Let's imagine that the ESA decides to send an unmanned mission to this star, to explore close up what this star is like. An all out effort is made to try and get there as soon as possible.
They look at the energy requirements, and conclude that they need to build a fusion powerplant more of less like the ITER reactor, but larger, and in space (See
http://www.iter.org/index.htm ). This space-based reactor will be designed to generate a continuous 10 gigawatts, have a mass of one thousand tons. The spacecraft will also carry one hundred thousand tons of deuterium which it will fuse to create the power for the trip. The rest of the ship will include a hundred tons of combined structure and payload.
The plan is that this ship will get up to 0.02c, and then turn around to decelerate. The one way trip will last forty-thousand years. Plans are made to keep increasing the budget for the listening stations to detect the increasingly weak signal from the probe over the course of the 400 centuries it takes to get to the target.
Some administrators object noting that there is a risk that this star will explode before the mission can get there, while others say that would provide spectacular information, and is all the more reason to send the mission.
The budget is put together. The cost of the fuel deuterium is brought down to about $70 Euros/ kilogram because of the economies of scale, though another $1000 Euros/kilogram must be added for getting it to orbit. So, for the fuel alone we are looking at 107 billion Euros for the fuel. The reactor is expected to cost seventy billion Euros to build, but the good news is that it will only cost a billion Euros to put its parts in orbit, and another nineteen billion to assemble the parts in space. So, ninety billion Euros for that. Finally is the structure, and the payload. These parts will cost one billion to launch into space, and nineteen billion to assemble the parts in space. However, the development cost of probes and instruments that will work for forty-thousand years through all kinds of radiation and other problems. This cost is estimated at two trillion Euros.

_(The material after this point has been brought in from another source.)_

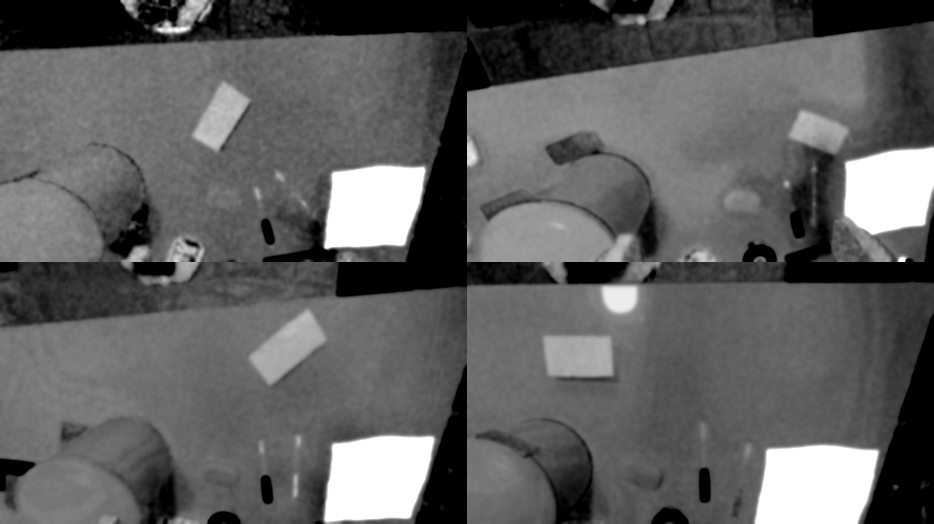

One risk is that there is an assumption that the cost of getting to orbit will drop to $1000/kg.
So the budget to launch this mission is 2.2 trillion Euros with an expected payoff for this expense in forty-thousand, four hundred years. The econmists are ecstatic, and the taxes on the European member states are increased about a thousand Euros per person per year to cover the expense, and the new tax is passed by an overwhelming majority.
Fifty years from now, the mission launches.